Haeminway haeminway
한국어
Back to Tech Notes
1 min read

Adding a Brain and an Engine Room to GAS: Vertex AI and Cloud Run

Add classification, summary, and drafts by calling Vertex AI (Gemini) straight from GAS. Hand heavy work that exceeds 6 minutes to Cloud Run. A human-approval gate stays mandatory.

When GAS alone isn’t enough, add two things: a brain (Vertex AI) and an engine room (Cloud Run). Both are separate adoptions and cross the line from “fully free” into “pay for what you use” (zero at idle, with a free allowance). So adopt them only when the trigger is clear.

The three-layer shape

GAS        = front desk (Gmail, Sheets, Drive, screens, human approval)
Cloud Run  = engine room (heavy or long-running work, latest AI)
Vertex AI  = brain (classification, summary, drafts)

Vertex AI first (easy entry)

Call Gemini straight from GAS via the advanced service (no separate server). Adopt when you need “intelligence” inside the app: auto-triaging inquiries, summarizing sheets/docs, drafting a quote from a file.

The standard pattern inserts a human-approval gate, not auto-execution:

Workspace data → GAS → Vertex (Gemini) → structured JSON → validation
  → human approval → Workspace action → audit log

Force structured JSON output + validation, and never let the AI act without human review.

Cloud Run when you hit the wall

A small cloud server you own. Adopt on any one signal:

  • A job exceeds the GAS 6-minute limit.
  • An account quota conflict actually occurs.
  • You need the latest Gemini features faster than the advanced service ships them.

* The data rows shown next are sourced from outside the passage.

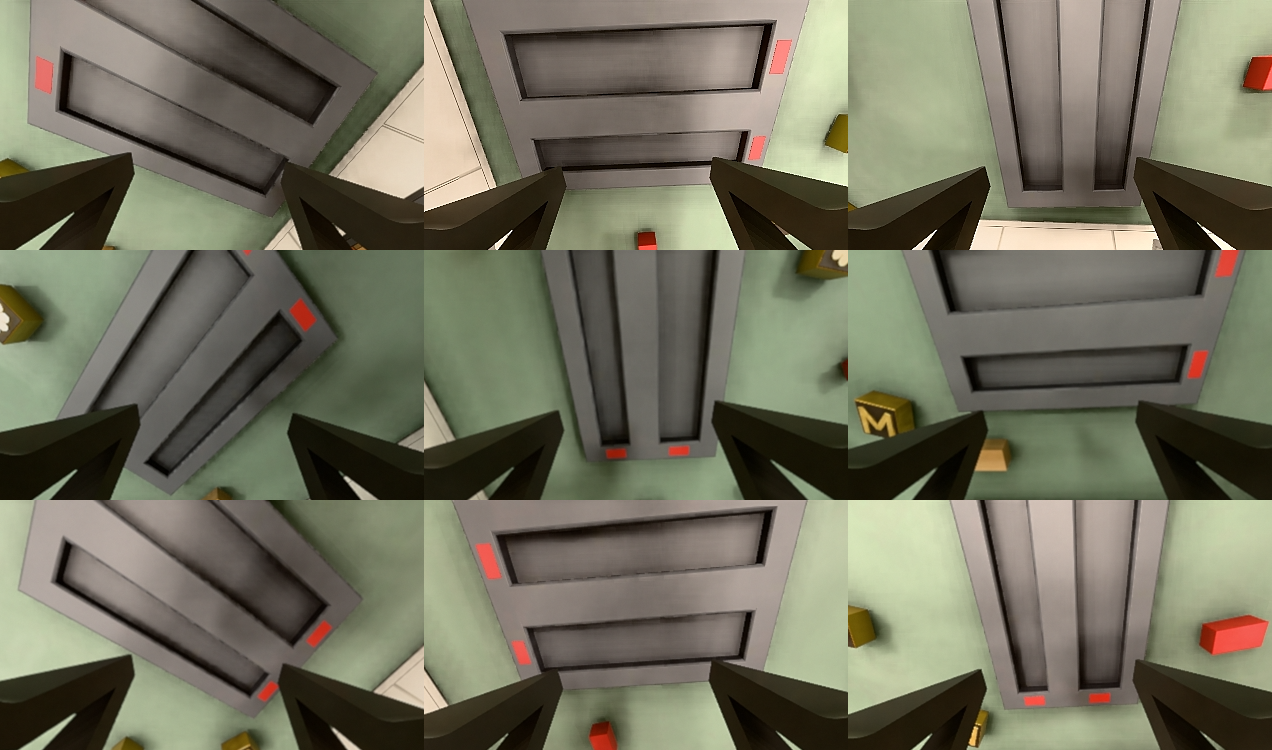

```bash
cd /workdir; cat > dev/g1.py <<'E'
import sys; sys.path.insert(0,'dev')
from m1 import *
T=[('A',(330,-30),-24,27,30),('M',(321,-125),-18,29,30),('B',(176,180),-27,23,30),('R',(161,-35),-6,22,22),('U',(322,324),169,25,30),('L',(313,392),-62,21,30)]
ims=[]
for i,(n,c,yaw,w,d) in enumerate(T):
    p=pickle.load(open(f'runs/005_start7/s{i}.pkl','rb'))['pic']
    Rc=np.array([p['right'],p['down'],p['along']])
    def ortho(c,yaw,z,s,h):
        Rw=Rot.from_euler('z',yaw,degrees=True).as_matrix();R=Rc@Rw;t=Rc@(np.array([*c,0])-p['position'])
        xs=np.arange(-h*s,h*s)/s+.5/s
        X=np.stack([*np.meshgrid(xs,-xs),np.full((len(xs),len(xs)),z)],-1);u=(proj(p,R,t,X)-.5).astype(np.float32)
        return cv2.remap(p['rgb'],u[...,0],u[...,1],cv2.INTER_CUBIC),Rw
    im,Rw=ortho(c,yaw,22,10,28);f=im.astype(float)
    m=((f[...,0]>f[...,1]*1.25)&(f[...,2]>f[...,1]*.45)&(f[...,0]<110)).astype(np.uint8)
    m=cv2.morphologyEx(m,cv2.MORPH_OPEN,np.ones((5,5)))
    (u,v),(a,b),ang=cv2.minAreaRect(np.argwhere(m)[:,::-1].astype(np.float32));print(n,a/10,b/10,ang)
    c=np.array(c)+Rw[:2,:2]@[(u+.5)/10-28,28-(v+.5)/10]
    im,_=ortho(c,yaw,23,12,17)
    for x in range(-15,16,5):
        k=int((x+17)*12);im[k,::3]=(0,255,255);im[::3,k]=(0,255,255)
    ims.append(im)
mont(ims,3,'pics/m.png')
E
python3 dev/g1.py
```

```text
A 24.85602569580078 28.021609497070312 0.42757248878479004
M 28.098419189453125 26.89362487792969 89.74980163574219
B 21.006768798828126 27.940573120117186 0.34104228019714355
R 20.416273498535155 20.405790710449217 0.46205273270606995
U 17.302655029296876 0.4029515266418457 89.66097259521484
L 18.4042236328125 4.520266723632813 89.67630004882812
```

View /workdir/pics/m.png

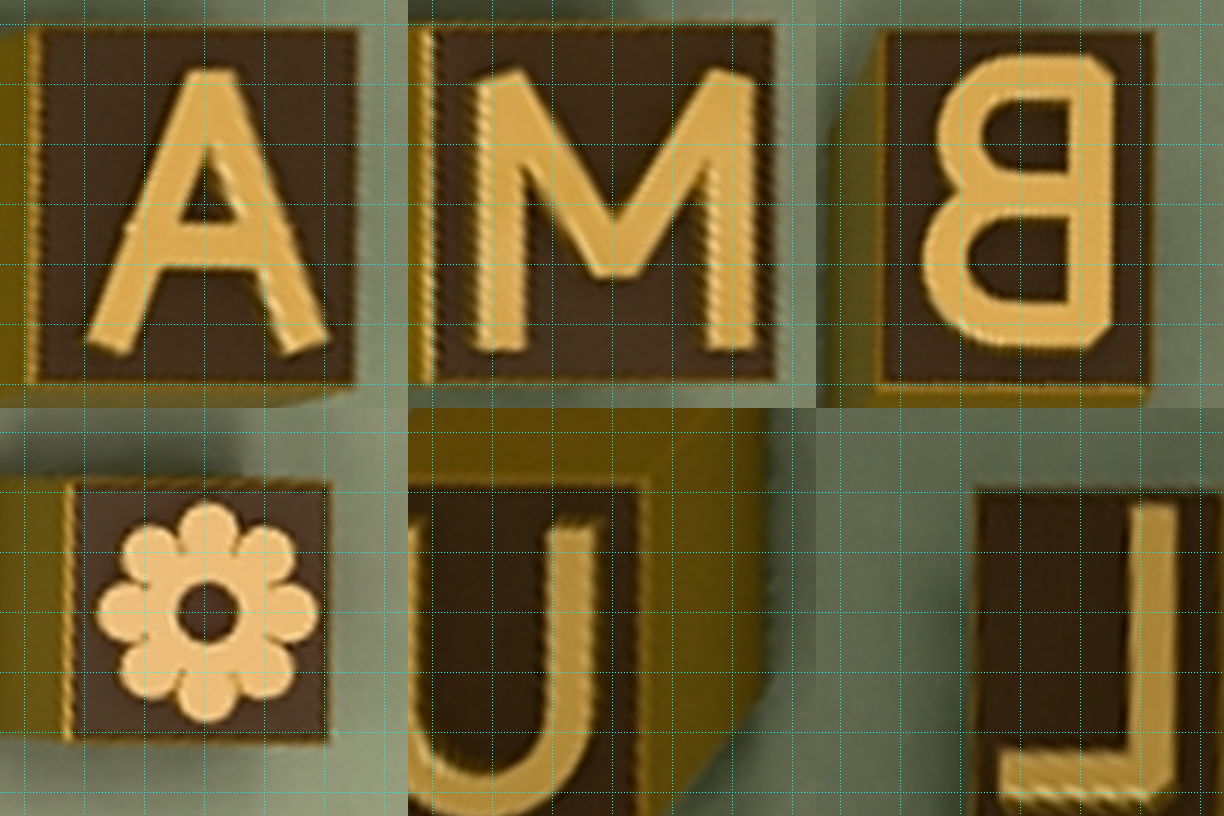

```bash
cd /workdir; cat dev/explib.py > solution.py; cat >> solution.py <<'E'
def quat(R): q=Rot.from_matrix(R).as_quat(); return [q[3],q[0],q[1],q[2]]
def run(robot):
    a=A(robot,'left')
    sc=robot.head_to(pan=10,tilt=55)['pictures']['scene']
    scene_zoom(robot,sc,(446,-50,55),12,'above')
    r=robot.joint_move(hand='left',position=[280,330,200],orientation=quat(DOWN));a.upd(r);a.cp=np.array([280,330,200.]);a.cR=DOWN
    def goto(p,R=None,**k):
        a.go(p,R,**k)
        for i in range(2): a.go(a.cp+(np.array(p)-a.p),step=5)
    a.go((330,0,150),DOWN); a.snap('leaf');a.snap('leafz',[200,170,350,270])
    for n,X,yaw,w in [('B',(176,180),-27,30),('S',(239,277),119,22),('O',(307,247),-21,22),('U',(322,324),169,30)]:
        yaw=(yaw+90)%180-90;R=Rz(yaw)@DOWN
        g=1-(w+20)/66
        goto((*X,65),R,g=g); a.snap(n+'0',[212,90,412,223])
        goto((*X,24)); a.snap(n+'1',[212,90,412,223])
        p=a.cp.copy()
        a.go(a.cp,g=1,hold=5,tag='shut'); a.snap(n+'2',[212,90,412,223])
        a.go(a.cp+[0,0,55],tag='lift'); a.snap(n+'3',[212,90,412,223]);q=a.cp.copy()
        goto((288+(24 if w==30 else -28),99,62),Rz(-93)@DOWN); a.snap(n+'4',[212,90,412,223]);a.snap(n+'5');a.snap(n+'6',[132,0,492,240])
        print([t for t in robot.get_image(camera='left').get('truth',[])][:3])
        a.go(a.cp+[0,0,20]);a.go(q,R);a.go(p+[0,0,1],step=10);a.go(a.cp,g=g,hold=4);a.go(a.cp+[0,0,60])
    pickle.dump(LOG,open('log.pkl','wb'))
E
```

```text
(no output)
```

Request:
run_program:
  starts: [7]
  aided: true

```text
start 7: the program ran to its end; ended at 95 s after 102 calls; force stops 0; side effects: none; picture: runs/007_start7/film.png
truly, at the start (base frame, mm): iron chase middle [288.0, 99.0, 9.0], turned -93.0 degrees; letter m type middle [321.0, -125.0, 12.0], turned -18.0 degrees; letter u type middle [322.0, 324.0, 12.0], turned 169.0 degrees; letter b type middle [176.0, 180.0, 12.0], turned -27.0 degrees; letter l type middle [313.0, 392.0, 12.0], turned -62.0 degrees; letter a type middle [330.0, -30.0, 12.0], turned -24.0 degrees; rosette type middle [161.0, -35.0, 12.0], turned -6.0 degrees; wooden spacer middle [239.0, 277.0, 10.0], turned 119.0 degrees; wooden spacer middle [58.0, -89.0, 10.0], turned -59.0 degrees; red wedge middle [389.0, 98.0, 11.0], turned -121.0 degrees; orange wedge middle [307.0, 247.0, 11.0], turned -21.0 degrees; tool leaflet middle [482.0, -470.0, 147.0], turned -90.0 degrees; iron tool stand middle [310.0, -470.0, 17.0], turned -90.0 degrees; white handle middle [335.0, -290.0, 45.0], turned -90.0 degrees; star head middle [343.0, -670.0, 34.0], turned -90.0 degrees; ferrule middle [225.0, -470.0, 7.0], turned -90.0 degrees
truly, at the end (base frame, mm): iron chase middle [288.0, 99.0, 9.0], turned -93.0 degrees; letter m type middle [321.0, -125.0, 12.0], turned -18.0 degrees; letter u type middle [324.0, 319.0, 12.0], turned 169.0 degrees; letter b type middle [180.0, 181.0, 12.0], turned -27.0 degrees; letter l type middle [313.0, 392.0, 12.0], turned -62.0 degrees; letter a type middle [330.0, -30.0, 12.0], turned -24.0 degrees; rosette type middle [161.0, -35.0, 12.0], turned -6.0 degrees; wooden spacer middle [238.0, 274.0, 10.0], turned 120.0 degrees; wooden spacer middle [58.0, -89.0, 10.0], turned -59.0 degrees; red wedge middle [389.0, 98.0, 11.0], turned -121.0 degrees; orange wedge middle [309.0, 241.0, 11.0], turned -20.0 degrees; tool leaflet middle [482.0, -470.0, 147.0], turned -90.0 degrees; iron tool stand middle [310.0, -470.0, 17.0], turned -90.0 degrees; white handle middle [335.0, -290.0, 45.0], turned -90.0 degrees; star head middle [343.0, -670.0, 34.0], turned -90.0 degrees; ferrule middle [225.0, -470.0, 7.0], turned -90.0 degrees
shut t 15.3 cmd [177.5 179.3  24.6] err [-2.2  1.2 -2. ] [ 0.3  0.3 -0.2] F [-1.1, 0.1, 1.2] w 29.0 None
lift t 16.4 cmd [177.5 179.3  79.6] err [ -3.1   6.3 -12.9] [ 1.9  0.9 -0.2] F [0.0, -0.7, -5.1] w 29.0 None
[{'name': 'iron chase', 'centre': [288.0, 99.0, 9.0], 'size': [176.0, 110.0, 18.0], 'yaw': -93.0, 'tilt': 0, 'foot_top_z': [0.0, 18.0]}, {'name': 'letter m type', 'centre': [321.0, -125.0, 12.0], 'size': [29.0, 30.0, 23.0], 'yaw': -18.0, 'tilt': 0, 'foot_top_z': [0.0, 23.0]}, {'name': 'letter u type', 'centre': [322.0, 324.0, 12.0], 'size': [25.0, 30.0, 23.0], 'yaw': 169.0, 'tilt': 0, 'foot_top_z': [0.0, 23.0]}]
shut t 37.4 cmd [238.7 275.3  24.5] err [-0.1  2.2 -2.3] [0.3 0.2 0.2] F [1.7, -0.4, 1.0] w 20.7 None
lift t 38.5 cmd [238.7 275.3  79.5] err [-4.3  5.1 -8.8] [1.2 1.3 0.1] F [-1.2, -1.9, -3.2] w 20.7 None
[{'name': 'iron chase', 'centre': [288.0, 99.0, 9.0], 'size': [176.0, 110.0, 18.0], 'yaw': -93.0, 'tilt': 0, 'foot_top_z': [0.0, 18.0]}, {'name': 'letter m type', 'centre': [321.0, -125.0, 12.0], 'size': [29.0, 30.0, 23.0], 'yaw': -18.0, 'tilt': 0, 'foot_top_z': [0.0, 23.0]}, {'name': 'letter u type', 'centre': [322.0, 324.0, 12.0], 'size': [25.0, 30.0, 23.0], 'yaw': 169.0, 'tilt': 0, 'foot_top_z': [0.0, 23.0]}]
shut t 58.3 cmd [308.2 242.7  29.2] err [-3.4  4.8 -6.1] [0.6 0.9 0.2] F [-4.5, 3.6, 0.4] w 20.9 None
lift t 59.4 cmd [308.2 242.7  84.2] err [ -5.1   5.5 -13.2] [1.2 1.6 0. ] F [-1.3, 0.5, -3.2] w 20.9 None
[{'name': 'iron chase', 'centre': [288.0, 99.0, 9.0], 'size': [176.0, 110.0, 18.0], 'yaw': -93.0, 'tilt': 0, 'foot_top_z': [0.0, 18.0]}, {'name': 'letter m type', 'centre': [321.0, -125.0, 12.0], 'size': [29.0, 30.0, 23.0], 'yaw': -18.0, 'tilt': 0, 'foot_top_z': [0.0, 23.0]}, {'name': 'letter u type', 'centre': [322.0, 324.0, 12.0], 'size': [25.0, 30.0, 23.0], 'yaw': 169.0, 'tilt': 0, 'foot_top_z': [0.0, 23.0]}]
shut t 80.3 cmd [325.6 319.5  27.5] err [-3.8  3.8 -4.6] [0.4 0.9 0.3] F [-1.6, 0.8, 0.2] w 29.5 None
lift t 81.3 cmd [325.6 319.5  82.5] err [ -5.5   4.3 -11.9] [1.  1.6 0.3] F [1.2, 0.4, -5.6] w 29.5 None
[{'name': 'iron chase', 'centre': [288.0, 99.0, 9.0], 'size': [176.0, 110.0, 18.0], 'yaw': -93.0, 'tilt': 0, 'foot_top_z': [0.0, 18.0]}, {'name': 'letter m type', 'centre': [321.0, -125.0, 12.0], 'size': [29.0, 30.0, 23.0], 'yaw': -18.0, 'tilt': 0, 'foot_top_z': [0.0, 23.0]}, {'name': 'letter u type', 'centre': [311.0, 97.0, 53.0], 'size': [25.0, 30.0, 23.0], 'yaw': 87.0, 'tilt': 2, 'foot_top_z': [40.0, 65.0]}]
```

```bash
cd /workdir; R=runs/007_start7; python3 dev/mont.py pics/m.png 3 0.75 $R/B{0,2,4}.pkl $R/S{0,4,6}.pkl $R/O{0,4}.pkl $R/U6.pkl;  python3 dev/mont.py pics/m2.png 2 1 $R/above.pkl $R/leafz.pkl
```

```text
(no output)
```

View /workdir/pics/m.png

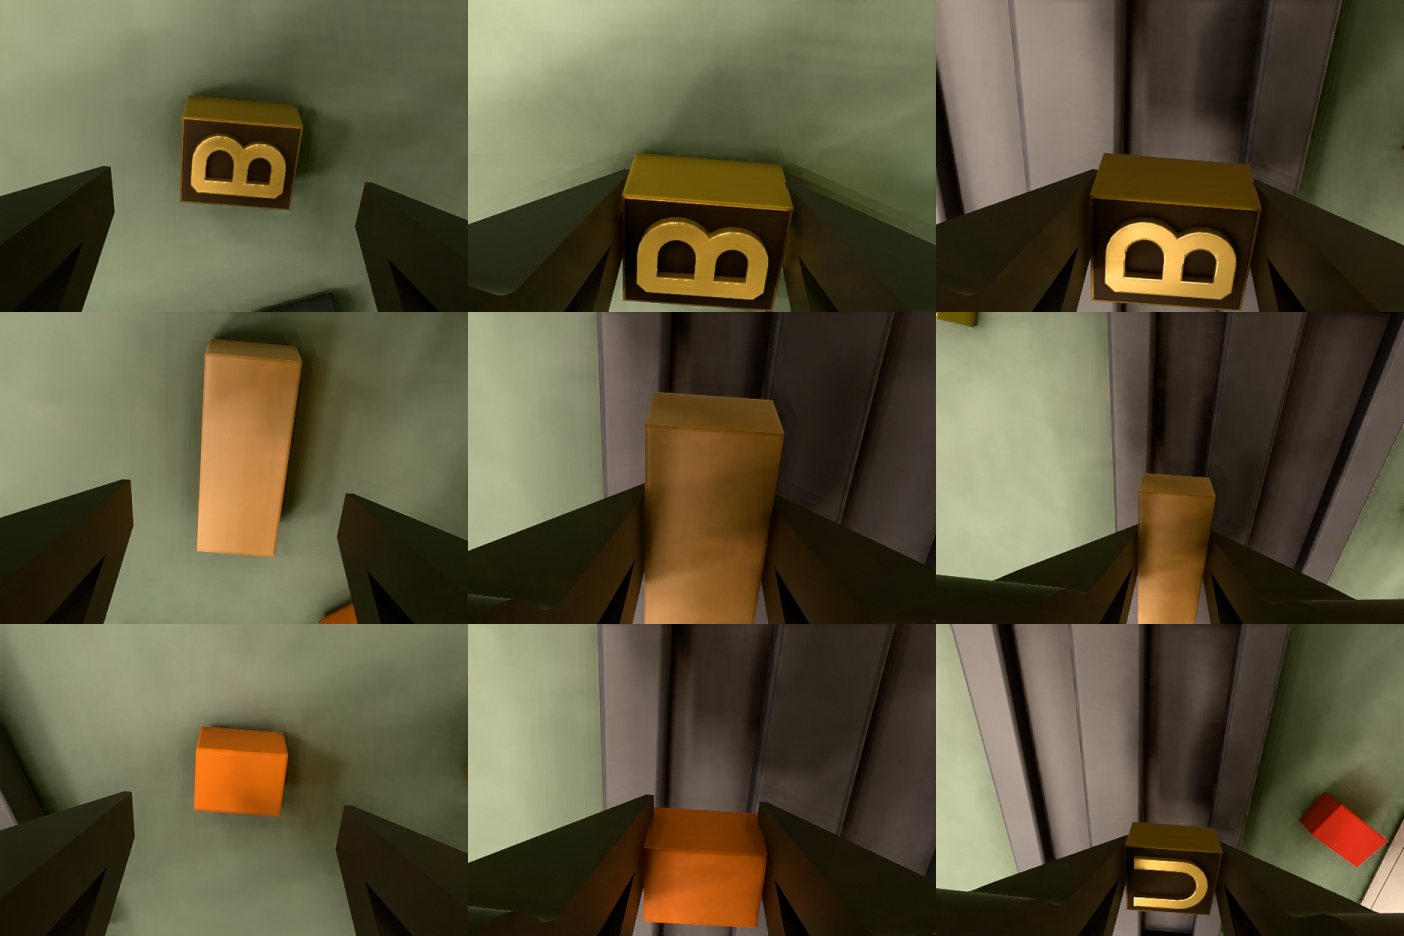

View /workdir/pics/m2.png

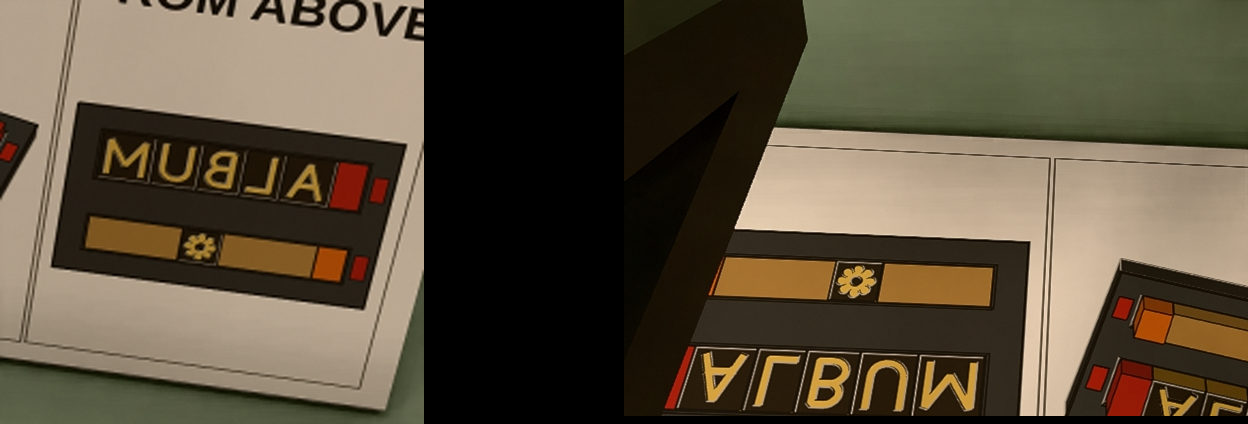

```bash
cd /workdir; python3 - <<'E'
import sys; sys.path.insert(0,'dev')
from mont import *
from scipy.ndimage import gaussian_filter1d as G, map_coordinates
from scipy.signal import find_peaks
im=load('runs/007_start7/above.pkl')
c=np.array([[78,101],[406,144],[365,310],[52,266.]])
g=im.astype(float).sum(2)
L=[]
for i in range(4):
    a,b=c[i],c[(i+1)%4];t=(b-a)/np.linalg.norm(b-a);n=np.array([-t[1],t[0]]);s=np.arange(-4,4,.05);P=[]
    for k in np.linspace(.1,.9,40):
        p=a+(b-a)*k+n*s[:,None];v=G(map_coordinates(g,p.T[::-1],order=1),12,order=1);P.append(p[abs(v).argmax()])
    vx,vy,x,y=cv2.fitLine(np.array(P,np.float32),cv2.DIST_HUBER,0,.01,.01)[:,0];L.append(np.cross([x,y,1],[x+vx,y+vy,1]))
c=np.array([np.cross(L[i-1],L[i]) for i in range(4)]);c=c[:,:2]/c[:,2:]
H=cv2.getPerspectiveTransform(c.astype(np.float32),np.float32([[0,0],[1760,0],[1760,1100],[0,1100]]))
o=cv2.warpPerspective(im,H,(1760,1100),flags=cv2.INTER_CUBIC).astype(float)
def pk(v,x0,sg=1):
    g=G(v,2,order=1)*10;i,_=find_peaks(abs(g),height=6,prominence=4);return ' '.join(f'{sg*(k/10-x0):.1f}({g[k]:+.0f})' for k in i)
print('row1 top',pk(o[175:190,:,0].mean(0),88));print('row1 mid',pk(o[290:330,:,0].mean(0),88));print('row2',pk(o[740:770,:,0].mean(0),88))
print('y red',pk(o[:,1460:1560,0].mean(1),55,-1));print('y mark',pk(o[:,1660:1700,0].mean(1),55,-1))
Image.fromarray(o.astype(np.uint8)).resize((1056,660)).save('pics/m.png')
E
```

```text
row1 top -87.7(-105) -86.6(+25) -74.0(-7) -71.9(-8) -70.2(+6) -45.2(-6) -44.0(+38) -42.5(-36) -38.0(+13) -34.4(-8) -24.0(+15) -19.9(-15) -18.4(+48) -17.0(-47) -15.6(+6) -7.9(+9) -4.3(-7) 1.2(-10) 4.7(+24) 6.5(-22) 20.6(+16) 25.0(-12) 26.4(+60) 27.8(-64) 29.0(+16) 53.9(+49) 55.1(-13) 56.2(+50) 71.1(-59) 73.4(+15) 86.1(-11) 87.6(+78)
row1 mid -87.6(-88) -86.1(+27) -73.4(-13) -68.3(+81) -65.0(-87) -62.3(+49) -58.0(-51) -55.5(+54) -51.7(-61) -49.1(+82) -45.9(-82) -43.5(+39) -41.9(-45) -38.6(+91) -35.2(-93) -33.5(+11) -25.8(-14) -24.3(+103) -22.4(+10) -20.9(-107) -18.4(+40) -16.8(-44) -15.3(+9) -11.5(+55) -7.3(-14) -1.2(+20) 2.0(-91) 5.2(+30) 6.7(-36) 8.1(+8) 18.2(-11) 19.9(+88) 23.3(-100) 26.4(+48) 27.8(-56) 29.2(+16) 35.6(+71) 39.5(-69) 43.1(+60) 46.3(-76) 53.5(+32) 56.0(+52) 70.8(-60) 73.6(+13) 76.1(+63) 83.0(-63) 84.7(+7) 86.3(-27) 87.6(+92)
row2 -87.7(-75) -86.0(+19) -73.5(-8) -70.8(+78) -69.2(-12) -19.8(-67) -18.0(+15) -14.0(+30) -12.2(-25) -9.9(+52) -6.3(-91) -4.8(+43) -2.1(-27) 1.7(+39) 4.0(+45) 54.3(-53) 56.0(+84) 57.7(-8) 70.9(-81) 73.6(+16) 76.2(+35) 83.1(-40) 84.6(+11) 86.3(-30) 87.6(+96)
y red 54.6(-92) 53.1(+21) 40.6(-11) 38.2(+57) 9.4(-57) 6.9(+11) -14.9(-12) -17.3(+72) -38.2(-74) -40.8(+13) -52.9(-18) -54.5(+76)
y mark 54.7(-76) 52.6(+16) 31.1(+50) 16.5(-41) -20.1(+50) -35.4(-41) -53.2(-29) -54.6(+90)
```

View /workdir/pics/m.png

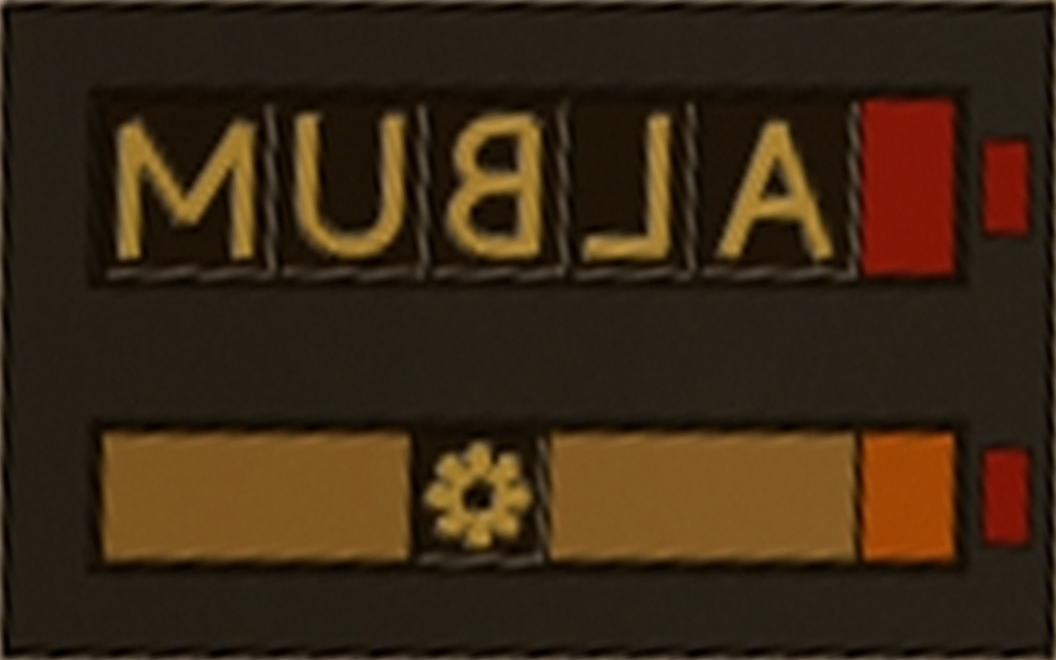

Split roles clearly: GAS = UI, Workspace access, approval cards; Cloud Run = heavy logic, latest AI. Design Secret Manager, logging, and retries alongside adoption.

The honest cost

Both need a Google Cloud project with billing enabled. Cloud Run is scale-to-zero, so it’s free at idle but billed under traffic. Go custom (“build it well while you’re at it”); skip no-code paths, which are weak on quality and differentiation.

One line to keep: intelligence via Vertex inside GAS (approval gate required), heavy work via Cloud Run: only when the trigger is clear.

Frequently asked questions

Do I need a separate server to call Vertex AI (Gemini) from GAS?
No. You can call Gemini straight from GAS via the advanced service with no separate server. Adopt it when you need intelligence inside the app, such as auto-triaging inquiries, summarizing sheets, or drafting quotes from files.
Is it safe to let Vertex AI act automatically without human review?
The article advises against it. The standard pattern routes output through structured JSON and validation, then requires a human-approval gate before any Workspace action is taken.
What does Vertex AI or Cloud Run cost to run?
Both require a Google Cloud project with billing enabled and follow a pay-for-what-you-use model. Cloud Run is scale-to-zero, so there is no charge at idle, but traffic triggers billing.